To say that Carvana (CVNA -0.63%) was a Wall Street darling would be a gigantic understatement. From its initial public offering in April 2017 to its all-time high in August 2021, the stock skyrocketed an eye-watering 3,230%. Investors would struggle to find a return like this elsewhere in the market. 

The used-car e-commerce platform was growing like wildfire thanks to its disruptive potential in a massive industry. But macro headwinds have crushed the business and the stock. 

As of this writing, shares of Carvana are down 86% from their peak. To be clear, there are some notable risks to consider with this beaten-down stock. But it could still rise 10-fold. Let's take a closer look. 

Carvana has long-term potential 

It's easy to see that Carvana actually solves a need in the marketplace. The typical way used cars are sold in the U.S. is anything but a pleasant experience. People dread having to haggle back and forth with a salesperson who might have more information about a car than they do. The inventory selection on the lot can be limited. And customers can be at the dealership for several hours. 

People buy many things online these days, so it was only a matter of time before the e-commerce secular trend took over used automobiles. By using data, technology, and its massive physical footprint of inspection centers, Carvana found a way to provide a substantially better consumer experience to the used car industry. 

The growth has been nothing short of spectacular. In 2022, the company sold 413,000 cars, or more than nine times the 44,000 it sold just five years earlier in 2017. Unsurprisingly, revenue has soared as well. And before last year, Carvana was steadily approaching breakeven with profitability.  
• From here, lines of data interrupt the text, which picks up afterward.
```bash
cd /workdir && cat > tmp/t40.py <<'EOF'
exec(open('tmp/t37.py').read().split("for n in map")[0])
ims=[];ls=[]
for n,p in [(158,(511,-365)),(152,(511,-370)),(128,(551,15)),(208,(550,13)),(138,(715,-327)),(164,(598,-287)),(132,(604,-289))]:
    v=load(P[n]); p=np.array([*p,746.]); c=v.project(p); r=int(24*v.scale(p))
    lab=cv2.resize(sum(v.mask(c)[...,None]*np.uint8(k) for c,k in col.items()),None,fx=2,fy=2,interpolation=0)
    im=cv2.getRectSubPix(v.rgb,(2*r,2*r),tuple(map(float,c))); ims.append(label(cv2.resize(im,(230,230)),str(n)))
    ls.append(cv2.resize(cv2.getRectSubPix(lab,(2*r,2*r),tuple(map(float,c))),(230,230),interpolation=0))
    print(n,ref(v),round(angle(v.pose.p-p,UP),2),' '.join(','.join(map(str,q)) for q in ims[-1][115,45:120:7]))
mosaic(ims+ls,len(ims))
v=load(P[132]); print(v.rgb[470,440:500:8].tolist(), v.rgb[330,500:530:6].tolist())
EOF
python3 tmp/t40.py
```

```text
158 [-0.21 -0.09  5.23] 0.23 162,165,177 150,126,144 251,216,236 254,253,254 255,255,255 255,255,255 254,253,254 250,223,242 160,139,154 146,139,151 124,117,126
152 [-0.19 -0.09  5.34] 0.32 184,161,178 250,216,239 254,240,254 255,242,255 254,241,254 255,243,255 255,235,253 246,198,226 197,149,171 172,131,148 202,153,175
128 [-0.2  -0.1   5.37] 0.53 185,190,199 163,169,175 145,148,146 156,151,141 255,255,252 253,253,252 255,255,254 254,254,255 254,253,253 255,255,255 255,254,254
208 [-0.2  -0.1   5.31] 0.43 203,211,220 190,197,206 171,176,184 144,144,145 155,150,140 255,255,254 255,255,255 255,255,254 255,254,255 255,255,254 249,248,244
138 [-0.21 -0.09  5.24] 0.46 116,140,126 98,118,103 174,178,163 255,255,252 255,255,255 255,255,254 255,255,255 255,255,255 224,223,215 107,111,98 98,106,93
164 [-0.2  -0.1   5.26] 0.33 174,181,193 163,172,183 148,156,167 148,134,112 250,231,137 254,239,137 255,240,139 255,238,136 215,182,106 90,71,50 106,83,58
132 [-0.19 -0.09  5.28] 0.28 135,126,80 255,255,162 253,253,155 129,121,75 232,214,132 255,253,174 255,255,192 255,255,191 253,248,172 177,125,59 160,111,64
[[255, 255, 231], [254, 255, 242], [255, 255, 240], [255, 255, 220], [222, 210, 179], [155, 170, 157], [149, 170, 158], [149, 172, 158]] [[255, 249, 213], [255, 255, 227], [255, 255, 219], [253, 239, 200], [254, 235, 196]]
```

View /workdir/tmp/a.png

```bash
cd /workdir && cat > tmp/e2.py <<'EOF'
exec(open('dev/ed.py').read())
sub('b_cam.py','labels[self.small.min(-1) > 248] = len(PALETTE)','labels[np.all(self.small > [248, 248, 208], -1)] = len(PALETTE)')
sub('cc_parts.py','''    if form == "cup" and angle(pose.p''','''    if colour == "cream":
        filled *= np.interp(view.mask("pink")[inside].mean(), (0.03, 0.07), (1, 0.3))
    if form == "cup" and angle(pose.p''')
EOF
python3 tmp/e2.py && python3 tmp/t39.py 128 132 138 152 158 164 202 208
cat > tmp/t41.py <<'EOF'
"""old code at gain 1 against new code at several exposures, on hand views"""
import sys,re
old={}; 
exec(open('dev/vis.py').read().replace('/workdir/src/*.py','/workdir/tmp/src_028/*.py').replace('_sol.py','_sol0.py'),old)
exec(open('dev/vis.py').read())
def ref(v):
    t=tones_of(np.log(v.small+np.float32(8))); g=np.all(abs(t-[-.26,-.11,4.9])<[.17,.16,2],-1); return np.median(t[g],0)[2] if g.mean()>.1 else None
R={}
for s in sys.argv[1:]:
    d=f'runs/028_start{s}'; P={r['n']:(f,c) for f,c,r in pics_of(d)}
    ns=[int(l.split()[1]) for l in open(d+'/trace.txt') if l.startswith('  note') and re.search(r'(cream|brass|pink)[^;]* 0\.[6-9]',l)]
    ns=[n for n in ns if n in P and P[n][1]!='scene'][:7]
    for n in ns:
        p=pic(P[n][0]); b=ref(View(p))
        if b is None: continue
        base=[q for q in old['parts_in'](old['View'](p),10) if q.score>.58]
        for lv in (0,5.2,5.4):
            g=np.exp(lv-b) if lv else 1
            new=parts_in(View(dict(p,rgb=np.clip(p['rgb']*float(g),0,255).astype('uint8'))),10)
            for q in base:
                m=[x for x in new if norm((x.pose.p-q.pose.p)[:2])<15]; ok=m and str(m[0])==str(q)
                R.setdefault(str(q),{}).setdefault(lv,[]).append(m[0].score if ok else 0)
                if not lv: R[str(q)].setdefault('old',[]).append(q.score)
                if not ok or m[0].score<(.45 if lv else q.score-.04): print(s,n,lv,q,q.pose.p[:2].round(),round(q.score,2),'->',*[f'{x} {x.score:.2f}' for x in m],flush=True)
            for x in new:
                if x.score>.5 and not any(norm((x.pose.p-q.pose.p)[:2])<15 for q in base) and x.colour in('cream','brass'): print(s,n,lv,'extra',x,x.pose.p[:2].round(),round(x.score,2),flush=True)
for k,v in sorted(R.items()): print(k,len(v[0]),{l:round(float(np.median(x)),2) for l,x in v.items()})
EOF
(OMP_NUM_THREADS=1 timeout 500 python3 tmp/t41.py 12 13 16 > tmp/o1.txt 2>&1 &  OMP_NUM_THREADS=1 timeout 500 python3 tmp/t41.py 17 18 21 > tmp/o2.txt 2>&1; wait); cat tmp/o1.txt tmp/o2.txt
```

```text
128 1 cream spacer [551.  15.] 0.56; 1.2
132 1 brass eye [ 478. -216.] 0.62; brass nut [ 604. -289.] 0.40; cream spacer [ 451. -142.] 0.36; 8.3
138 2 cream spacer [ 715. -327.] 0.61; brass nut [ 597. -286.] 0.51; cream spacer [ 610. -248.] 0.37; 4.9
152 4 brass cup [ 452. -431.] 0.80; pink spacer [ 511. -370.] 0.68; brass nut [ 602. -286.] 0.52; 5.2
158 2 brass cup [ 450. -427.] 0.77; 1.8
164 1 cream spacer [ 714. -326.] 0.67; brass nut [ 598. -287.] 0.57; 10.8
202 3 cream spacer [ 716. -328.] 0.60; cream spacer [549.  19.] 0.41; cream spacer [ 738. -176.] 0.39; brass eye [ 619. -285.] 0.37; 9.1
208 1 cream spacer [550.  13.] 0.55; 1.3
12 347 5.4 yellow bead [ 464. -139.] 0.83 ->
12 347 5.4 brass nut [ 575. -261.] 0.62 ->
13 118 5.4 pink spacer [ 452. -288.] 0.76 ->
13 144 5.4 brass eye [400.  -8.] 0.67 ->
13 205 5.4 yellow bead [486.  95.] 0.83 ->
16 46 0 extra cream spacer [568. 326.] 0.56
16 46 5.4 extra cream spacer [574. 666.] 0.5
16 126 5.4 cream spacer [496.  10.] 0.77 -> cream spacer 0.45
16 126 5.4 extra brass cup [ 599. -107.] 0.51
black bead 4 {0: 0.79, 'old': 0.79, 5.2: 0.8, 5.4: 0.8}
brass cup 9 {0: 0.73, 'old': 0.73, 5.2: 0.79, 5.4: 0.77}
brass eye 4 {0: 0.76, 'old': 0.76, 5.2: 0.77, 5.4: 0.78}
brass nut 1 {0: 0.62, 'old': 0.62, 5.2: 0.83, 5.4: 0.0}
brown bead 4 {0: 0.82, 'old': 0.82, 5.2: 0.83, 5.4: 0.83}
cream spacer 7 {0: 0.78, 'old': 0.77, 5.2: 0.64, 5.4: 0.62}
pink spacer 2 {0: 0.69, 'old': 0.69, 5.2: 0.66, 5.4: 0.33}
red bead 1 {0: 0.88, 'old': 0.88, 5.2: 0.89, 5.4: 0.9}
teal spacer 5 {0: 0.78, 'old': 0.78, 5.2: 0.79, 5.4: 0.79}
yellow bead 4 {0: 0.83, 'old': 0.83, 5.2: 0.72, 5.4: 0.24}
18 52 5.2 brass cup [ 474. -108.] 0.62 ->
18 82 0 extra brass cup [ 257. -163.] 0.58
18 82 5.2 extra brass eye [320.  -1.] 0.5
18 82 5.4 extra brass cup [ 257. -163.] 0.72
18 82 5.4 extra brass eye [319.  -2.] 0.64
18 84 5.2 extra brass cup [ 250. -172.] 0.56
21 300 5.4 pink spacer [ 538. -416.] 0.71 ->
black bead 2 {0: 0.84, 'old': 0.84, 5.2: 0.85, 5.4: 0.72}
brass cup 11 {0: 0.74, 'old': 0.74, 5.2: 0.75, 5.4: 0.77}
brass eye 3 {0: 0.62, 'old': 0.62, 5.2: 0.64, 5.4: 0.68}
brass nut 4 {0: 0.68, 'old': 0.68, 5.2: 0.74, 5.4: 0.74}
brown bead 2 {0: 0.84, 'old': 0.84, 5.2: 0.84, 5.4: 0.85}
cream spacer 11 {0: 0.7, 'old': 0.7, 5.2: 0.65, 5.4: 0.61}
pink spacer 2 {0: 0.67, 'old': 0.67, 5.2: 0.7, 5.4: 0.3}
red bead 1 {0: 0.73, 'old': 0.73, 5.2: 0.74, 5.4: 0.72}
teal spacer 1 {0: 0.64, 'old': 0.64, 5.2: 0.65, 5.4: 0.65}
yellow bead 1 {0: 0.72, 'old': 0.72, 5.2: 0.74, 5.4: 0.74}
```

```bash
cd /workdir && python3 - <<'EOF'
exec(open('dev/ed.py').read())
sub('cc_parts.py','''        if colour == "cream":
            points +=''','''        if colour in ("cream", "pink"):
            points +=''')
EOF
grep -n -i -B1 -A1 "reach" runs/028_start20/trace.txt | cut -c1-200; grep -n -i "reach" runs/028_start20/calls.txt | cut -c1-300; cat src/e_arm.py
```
Operating an e-commerce retail business model has its advantages over brick-and-mortar because there is no need to have a showroom, outlet, or store for customers to physically visit. This can help reduce costs. The issue for Carvana, however, is that it needs to achieve a much greater scale to see these benefits, and it could still be a long time until this happens. But the hope is that with a much larger number of units sold and higher revenue, the business will be better able to leverage its fixed costs and approach management's goal of EBITDA (earnings before interest, taxes, depreciation, and amortization) margins between 8% and 13.5% over the long term. 

Carvana's key risk must be understood 

Carvana is not without its risks, of course. The most obvious one is its troubling financial situation. The business had almost $7 billion of debt on its balance sheet as of March 31, and it only had $488 million of cash and cash equivalents. This is concerning, but it's even scarier for a company that hasn't ever turned an annual profit. Moreover, Carvana requires a huge amount of capital to grow. 

The business is dependent on a robust macroeconomic environment to succeed. Since its founding in 2012, Carvana hasn't had to deal with any meaningful economic downturn until now. After revenue growth decelerated slightly at the onset of the pandemic, Carvana saw its sales surge throughout 2021. But now, with higher interest rates hurting consumer demand for cars, and pushing up borrowing costs for Carvana, it's clear how much this company needs the economy on a solid footing for its success. 

During the first quarter of 2023, revenue dropped 25%. And management expects to sell fewer units in the second quarter than in the first. This rate of change is a world away from what the business was registering in prior years. 

But the leadership team is optimistic about its cost-cutting plans, now forecasting a positive adjusted EBITDA of $50 million for Q2. It's still anyone's guess, though, when the company can achieve positive net income. 

Carvana's stock currently trades at a ridiculously cheap price-to-sales multiple of 0.4, which is significantly below its historical average valuation. This is definitely a high-risk, high-reward investment. But if the company can successfully navigate the current economic environment, return to strong growth, and improve its financial situation, the stock has a chance -- albeit a small one -- to soar 10-fold over the next couple of decades.